Available Modules
1. Task Management
What it does: Centralizes all tasks in one place, allowing managers and employees to see what needs to be done, by whom, and by when. Every task includes status, due date, responsible person, comments, and change history.
Example: A problem is identified during a morning meeting. Instead of writing the action in a notebook or on a whiteboard, the task is immediately added to VERA, assigned to the responsible person, and tracked until completion.
Benefits: No more forgotten tasks, better visibility for management, and a more structured, transparent work culture.
2. Audit Management
What it does: Allows you to plan and conduct internal audits, LPAs (Layered Process Audits), and operational checklists. Problems found during audits automatically generate tasks for corrective action.
Example: A production checklist identifies a missing label. The responsible person automatically receives a task to correct it and log the completion. Follow-up is ensured.
Benefits: Transforms audits from paperwork into powerful tools for real process improvement. Increases accountability and reduces recurring issues.
3. KPI Management
What it does: Enables definition, tracking, and visualization of KPIs at individual, team, or department level. KPIs are updated regularly and linked to corrective tasks if goals are not met.
Example: An employee must track monthly complaints received.
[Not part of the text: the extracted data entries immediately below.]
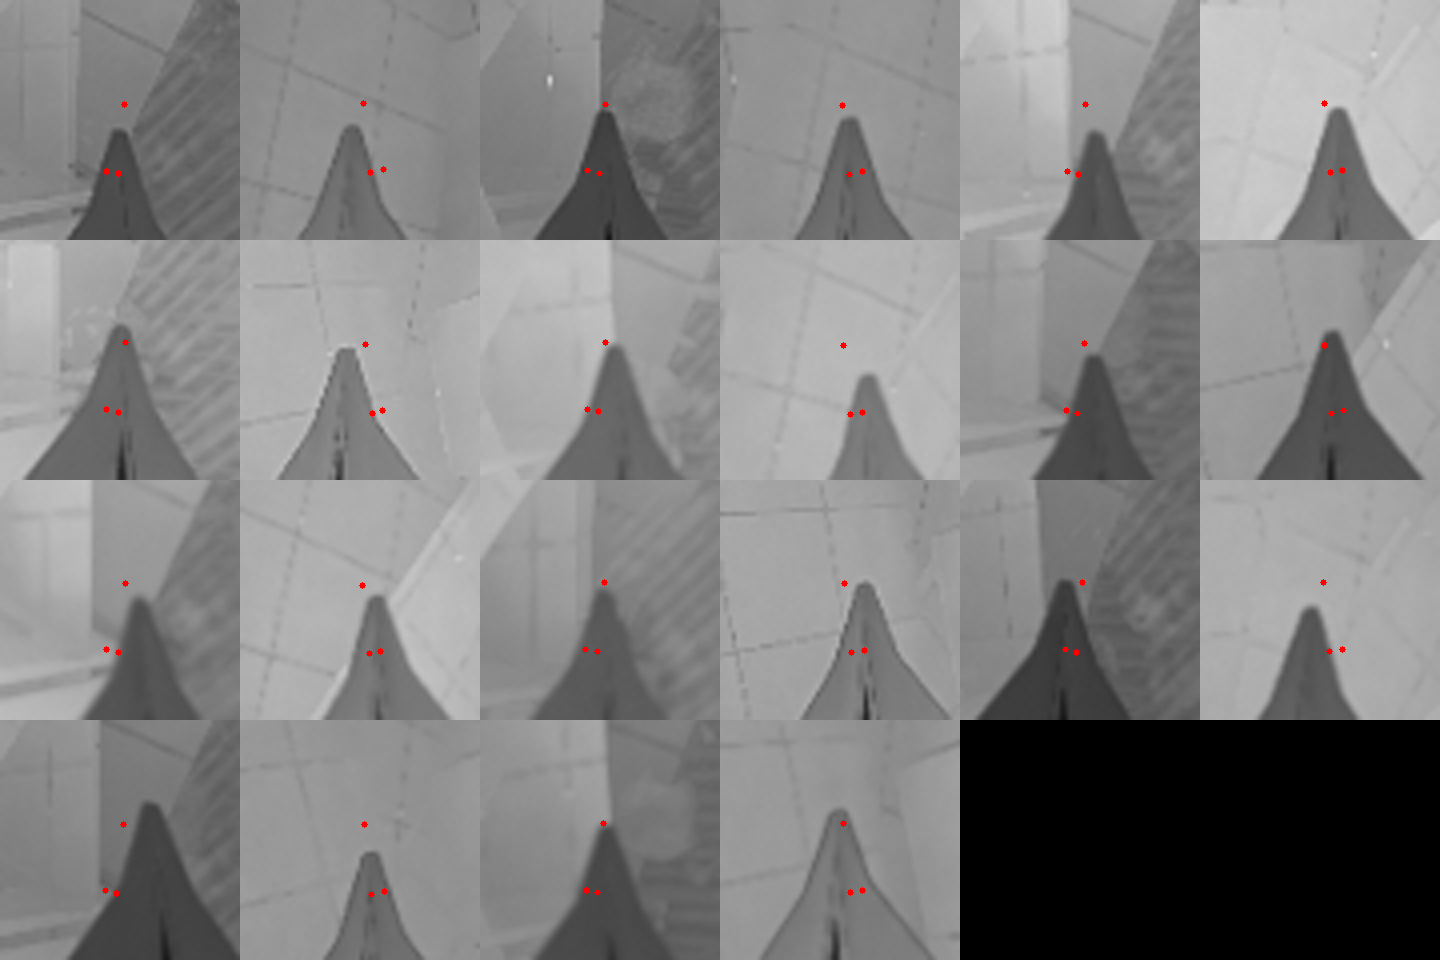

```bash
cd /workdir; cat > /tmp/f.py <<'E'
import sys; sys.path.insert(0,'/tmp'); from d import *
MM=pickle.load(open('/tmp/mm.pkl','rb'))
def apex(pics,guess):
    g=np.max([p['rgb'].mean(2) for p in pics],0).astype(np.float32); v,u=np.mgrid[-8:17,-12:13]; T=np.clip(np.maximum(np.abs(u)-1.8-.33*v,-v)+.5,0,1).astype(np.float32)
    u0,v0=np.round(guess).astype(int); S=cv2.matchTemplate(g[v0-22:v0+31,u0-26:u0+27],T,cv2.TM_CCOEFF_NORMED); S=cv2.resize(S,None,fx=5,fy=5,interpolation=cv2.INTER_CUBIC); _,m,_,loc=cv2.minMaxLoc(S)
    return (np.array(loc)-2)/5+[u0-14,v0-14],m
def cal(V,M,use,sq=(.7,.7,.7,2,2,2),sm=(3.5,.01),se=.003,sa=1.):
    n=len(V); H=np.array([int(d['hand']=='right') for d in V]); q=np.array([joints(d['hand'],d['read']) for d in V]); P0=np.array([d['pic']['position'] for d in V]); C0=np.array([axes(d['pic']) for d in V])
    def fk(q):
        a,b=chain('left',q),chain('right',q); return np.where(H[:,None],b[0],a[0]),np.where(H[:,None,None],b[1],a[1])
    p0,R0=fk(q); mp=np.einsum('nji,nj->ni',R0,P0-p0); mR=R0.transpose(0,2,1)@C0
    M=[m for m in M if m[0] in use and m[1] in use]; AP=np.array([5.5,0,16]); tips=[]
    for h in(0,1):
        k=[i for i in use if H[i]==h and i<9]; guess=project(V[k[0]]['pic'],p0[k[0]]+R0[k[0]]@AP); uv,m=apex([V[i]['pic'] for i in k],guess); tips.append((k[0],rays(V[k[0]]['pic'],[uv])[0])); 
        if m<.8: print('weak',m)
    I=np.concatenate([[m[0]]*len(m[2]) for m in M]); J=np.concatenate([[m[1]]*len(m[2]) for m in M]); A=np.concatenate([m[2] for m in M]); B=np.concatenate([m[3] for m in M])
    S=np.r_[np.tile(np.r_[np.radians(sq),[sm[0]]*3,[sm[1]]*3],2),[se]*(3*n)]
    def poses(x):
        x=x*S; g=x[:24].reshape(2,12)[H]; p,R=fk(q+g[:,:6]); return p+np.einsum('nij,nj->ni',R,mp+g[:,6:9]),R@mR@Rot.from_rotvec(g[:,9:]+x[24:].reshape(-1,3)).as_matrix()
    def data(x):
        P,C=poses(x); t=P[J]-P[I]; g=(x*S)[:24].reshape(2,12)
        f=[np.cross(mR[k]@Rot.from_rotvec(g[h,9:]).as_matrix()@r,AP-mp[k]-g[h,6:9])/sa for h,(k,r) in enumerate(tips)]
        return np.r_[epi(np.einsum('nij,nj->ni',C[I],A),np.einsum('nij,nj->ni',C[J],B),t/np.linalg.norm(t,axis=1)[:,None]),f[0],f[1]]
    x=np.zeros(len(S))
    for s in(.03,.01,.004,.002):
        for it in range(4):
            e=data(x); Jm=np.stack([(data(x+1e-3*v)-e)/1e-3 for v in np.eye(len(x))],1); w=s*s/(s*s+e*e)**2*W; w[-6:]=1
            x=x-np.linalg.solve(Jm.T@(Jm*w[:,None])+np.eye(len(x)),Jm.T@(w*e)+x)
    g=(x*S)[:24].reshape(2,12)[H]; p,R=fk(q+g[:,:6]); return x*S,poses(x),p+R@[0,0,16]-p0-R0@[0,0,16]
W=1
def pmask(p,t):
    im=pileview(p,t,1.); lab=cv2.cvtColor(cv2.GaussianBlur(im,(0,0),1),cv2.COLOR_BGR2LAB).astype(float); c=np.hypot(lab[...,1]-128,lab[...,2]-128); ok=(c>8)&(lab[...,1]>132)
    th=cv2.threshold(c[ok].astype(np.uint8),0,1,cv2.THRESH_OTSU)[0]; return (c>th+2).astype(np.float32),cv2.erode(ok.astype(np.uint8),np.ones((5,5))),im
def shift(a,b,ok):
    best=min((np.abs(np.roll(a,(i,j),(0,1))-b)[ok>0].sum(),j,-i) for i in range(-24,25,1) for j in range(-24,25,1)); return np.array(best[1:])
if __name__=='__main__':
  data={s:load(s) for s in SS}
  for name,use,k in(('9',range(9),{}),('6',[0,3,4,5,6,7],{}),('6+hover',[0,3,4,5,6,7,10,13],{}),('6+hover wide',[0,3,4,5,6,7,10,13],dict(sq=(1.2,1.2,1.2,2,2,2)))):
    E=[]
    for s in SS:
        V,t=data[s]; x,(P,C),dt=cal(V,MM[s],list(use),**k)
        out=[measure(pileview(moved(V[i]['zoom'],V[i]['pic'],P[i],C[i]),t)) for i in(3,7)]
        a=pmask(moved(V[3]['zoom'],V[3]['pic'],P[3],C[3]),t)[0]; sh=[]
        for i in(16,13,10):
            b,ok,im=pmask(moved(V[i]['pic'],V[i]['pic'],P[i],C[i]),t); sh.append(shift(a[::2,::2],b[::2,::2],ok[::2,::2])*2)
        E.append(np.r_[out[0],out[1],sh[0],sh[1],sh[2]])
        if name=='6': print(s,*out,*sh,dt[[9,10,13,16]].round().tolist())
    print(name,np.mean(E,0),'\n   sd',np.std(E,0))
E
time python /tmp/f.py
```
VERA shows trends and automatically prompts improvement actions if the target is exceeded.
Benefits: Creates a culture of data-driven decisions and makes performance visible to all stakeholders.
4. Requests and Forms Management
What it does: Replaces paper forms with dynamic digital forms, customized per department or process. Includes approval flows, validations, and full traceability.
Example: A leave request is filled out digitally and sent automatically to the manager for approval. No scanning, no signatures, no lost documents.
Benefits: Reduces administrative work, ensures fast response, and eliminates delays or losses common with paper-based processes.
5. Training Documentation Management
What it does: Distributes training documents (procedures, instructions, safety rules) to the right employees based on their job roles. Tracks who has read and confirmed them.
Example: A new quality procedure is uploaded and automatically assigned to all operators. Each one confirms they’ve read it. Managers see who is up to date and who isn’t.
Benefits: Ensures compliance, increases knowledge transparency, and provides audit-ready training records.